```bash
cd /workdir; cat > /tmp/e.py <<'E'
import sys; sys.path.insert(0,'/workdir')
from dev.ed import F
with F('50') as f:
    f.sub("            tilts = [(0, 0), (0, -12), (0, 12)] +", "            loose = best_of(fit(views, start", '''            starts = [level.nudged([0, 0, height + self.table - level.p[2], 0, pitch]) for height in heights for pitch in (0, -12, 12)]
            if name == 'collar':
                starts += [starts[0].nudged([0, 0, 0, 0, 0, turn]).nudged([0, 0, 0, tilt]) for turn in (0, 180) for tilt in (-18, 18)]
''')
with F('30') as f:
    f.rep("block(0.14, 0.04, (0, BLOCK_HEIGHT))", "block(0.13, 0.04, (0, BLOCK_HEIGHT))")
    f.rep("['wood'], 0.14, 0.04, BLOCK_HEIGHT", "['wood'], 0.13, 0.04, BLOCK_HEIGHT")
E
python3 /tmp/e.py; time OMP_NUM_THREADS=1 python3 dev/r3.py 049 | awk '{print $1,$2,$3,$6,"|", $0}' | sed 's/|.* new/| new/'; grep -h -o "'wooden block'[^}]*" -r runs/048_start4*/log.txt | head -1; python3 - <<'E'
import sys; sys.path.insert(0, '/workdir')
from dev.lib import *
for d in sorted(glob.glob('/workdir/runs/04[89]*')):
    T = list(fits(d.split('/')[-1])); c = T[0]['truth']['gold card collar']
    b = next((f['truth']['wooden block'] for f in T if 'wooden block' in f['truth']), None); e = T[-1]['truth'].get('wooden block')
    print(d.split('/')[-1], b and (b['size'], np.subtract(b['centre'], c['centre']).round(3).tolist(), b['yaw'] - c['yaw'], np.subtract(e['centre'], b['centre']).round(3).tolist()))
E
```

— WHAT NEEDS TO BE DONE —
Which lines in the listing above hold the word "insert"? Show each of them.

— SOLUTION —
import sys; sys.path.insert(0,'/workdir')
import sys; sys.path.insert(0, '/workdir')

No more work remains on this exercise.